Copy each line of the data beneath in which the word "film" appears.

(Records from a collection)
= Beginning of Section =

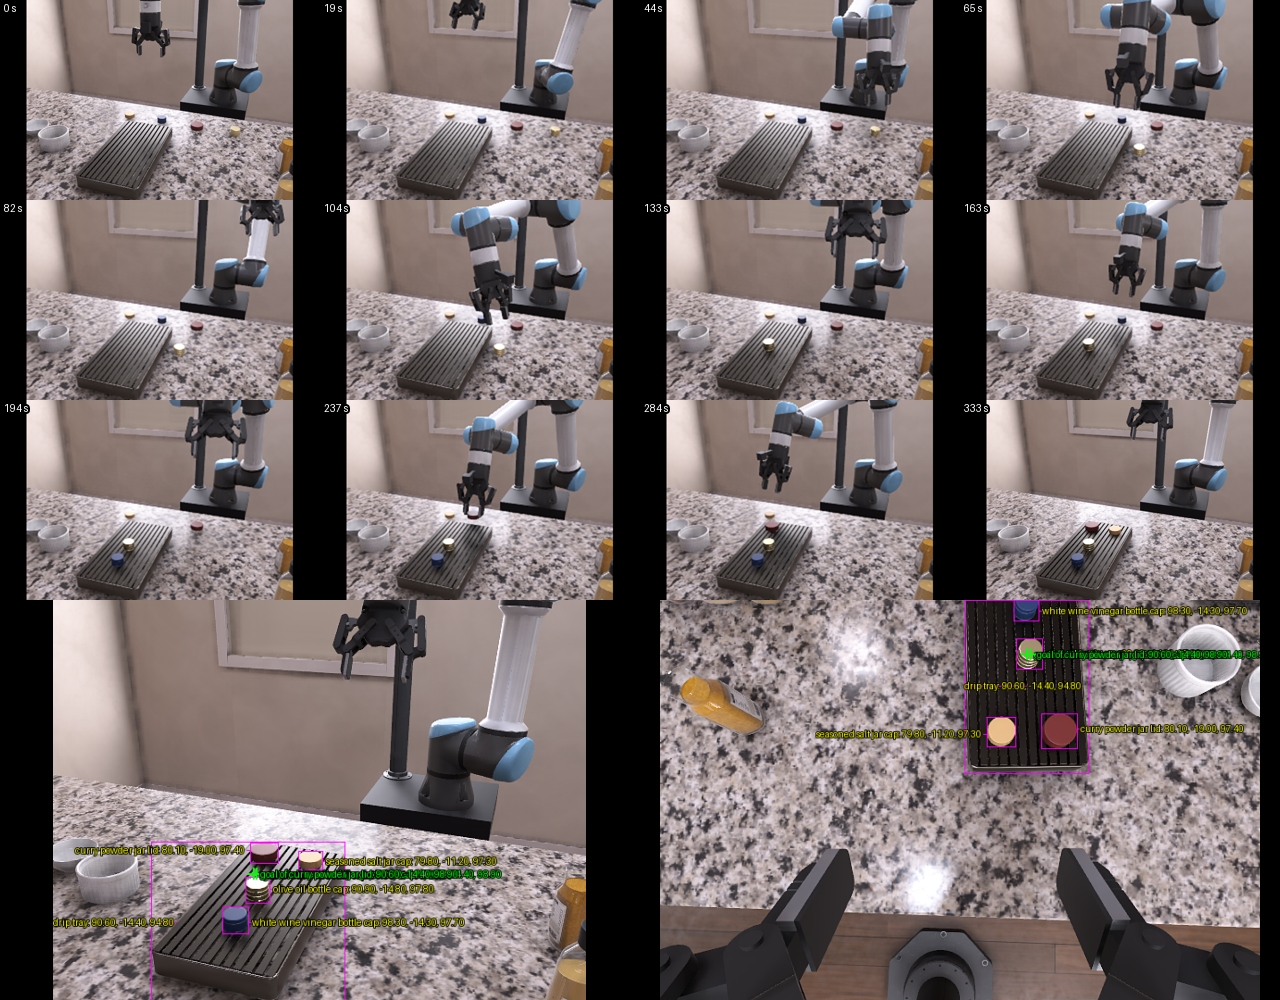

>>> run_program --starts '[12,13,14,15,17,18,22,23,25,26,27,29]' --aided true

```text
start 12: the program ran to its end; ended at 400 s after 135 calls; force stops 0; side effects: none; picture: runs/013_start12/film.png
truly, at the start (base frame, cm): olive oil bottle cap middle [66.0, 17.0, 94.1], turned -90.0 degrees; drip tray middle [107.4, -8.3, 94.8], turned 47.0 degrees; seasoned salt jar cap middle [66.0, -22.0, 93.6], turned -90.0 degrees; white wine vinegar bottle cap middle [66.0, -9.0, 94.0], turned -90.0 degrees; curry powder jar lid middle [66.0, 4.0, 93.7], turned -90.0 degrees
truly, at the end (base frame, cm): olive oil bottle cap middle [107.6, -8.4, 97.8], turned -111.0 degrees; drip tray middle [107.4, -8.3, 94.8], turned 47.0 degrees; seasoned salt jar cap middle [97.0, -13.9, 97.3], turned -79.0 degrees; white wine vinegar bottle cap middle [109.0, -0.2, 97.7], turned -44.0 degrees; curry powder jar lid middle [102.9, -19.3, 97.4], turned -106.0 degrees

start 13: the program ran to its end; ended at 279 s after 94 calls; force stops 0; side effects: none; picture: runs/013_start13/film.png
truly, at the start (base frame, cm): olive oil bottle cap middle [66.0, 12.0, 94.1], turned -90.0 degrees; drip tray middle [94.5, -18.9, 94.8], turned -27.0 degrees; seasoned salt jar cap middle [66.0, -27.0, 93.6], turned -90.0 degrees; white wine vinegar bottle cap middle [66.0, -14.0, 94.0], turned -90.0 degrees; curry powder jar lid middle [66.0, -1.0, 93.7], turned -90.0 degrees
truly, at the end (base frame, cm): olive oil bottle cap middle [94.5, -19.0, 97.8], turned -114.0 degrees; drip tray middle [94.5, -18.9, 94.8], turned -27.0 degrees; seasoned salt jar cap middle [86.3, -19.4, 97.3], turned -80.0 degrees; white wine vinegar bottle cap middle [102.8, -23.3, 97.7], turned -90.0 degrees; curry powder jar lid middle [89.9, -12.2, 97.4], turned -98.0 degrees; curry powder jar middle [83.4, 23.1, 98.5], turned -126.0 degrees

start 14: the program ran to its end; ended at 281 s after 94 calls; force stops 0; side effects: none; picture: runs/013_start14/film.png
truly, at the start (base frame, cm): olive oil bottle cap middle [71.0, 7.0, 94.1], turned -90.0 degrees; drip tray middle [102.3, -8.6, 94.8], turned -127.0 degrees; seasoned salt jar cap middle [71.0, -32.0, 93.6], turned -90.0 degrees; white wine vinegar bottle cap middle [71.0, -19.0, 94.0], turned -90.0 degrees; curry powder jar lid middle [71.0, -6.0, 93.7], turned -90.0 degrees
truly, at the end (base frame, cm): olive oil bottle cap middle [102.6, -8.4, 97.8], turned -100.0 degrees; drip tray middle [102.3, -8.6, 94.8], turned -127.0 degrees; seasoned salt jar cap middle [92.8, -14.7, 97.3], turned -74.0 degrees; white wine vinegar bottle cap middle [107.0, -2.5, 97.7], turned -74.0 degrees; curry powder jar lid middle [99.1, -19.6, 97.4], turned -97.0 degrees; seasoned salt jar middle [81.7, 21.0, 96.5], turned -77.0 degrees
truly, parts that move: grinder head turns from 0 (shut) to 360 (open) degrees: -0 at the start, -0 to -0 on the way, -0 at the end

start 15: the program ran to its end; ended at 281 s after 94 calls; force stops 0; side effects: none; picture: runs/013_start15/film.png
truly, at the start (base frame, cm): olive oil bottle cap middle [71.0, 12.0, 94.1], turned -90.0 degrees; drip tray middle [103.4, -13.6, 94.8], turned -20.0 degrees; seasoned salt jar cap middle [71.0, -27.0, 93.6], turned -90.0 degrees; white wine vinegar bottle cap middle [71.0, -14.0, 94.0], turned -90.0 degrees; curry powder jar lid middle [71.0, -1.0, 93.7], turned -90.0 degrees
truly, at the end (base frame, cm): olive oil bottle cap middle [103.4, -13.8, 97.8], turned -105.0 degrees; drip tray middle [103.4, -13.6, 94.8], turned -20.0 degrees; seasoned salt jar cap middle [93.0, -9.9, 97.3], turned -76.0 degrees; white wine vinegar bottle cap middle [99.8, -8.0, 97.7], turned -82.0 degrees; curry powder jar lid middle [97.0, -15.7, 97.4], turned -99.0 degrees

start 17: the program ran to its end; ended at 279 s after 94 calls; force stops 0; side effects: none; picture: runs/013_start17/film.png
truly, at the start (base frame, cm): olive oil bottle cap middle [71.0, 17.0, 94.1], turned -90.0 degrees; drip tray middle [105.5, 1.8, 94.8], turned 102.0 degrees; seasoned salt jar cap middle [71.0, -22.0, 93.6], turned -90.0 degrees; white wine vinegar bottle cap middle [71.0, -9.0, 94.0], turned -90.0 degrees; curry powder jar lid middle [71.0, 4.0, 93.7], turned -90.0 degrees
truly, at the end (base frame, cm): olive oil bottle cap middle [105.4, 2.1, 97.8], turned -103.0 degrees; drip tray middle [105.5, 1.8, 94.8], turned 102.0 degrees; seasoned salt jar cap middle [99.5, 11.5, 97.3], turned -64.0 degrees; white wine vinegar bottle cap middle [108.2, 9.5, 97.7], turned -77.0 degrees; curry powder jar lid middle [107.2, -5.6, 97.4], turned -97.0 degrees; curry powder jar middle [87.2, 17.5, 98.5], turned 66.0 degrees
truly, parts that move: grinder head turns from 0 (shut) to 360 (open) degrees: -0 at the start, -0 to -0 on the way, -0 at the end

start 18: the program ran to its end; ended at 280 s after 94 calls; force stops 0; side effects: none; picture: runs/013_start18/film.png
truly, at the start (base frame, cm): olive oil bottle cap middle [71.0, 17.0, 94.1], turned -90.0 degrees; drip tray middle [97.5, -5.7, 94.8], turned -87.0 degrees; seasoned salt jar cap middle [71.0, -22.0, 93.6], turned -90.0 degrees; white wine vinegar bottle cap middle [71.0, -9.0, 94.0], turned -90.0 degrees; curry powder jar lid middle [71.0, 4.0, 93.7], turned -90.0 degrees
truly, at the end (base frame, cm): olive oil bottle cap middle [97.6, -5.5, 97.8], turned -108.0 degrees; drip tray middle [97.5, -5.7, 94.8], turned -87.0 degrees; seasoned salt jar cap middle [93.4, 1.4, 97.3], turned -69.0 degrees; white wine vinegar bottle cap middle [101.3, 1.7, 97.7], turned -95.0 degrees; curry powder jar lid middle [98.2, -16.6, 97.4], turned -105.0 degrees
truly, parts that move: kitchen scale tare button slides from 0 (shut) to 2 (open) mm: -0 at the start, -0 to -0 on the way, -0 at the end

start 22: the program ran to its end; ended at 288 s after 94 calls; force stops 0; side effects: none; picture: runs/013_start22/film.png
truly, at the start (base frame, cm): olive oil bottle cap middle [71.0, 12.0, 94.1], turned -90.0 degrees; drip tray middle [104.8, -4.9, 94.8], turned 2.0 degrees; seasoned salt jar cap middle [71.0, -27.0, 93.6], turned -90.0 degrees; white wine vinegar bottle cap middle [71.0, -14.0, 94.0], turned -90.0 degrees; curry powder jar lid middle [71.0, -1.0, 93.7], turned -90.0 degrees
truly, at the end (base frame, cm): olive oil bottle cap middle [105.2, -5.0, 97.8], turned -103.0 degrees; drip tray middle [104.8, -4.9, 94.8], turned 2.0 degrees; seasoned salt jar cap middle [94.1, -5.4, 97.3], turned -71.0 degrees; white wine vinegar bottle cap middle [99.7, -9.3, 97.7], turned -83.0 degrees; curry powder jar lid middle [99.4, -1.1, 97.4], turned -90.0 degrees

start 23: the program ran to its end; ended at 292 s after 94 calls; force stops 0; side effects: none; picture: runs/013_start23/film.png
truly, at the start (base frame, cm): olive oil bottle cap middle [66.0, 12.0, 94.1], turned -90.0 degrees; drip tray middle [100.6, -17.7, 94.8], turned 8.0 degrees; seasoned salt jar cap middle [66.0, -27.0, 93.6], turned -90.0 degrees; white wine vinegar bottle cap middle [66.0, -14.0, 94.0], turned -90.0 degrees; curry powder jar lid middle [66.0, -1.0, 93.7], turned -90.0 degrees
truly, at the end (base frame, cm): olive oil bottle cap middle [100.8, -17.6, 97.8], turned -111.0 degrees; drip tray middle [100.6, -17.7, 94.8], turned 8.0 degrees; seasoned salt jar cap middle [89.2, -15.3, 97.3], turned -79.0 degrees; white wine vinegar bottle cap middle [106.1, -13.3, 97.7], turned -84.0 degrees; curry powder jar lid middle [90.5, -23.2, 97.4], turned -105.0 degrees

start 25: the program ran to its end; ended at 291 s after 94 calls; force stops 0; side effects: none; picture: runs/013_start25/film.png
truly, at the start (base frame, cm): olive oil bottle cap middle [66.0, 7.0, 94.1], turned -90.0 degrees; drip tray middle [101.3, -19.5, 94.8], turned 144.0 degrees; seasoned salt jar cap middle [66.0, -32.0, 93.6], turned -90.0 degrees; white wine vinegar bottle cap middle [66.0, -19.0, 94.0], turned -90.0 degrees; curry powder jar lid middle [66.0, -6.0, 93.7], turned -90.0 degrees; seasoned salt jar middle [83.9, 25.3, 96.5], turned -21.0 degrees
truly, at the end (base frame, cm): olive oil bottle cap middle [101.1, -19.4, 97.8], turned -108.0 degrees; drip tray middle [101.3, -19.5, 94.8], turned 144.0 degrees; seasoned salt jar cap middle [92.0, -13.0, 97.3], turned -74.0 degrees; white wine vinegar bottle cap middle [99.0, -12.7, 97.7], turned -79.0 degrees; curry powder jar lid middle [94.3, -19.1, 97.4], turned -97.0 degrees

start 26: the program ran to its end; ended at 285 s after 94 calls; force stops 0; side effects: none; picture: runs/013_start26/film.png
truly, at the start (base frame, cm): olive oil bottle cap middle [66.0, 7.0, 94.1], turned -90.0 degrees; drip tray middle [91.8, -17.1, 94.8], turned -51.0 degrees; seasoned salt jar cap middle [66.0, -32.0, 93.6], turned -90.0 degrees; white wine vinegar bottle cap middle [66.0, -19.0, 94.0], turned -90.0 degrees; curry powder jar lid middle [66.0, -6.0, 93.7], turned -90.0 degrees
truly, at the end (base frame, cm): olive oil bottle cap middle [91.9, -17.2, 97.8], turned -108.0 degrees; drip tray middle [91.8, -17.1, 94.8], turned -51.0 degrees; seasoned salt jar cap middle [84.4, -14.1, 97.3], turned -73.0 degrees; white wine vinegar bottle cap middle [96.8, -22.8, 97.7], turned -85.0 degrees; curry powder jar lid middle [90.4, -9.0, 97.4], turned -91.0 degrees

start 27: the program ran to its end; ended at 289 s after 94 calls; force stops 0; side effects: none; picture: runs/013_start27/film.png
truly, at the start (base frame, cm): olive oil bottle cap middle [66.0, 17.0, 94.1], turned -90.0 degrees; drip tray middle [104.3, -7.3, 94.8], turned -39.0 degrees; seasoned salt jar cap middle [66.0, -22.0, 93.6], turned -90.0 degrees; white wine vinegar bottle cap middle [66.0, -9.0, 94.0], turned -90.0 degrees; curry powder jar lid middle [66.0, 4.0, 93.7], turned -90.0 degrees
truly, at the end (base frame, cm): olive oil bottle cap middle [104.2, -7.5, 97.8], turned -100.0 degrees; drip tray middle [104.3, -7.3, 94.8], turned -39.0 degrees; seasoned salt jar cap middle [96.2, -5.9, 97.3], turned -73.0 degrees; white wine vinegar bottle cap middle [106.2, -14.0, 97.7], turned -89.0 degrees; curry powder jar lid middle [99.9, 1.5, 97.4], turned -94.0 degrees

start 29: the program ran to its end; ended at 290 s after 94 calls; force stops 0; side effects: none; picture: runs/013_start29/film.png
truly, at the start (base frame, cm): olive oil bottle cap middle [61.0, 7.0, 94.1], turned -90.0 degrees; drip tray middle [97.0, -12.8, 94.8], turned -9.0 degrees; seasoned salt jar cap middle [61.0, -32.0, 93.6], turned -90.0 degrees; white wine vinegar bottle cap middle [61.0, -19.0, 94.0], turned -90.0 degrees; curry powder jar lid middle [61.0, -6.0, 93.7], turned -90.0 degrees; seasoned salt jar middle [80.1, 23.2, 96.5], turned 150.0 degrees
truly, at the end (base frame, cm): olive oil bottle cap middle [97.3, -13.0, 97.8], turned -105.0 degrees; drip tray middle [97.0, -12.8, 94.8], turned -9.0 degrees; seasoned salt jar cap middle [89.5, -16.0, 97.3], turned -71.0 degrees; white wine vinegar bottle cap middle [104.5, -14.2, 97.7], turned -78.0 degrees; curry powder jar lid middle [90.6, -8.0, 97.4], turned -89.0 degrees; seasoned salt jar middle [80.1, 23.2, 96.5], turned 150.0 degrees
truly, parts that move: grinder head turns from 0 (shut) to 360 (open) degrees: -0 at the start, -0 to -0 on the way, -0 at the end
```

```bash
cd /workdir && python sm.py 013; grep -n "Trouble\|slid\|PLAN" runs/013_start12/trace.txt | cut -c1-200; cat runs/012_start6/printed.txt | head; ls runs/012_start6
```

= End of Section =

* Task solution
start 12: the program ran to its end; ended at 400 s after 135 calls; force stops 0; side effects: none; picture: runs/013_start12/film.png
start 13: the program ran to its end; ended at 279 s after 94 calls; force stops 0; side effects: none; picture: runs/013_start13/film.png
start 14: the program ran to its end; ended at 281 s after 94 calls; force stops 0; side effects: none; picture: runs/013_start14/film.png
start 15: the program ran to its end; ended at 281 s after 94 calls; force stops 0; side effects: none; picture: runs/013_start15/film.png
start 17: the program ran to its end; ended at 279 s after 94 calls; force stops 0; side effects: none; picture: runs/013_start17/film.png
start 18: the program ran to its end; ended at 280 s after 94 calls; force stops 0; side effects: none; picture: runs/013_start18/film.png
start 22: the program ran to its end; ended at 288 s after 94 calls; force stops 0; side effects: none; picture: runs/013_start22/film.png
start 23: the program ran to its end; ended at 292 s after 94 calls; force stops 0; side effects: none; picture: runs/013_start23/film.png
start 25: the program ran to its end; ended at 291 s after 94 calls; force stops 0; side effects: none; picture: runs/013_start25/film.png
start 26: the program ran to its end; ended at 285 s after 94 calls; force stops 0; side effects: none; picture: runs/013_start26/film.png
start 27: the program ran to its end; ended at 289 s after 94 calls; force stops 0; side effects: none; picture: runs/013_start27/film.png
start 29: the program ran to its end; ended at 290 s after 94 calls; force stops 0; side effects: none; picture: runs/013_start29/film.png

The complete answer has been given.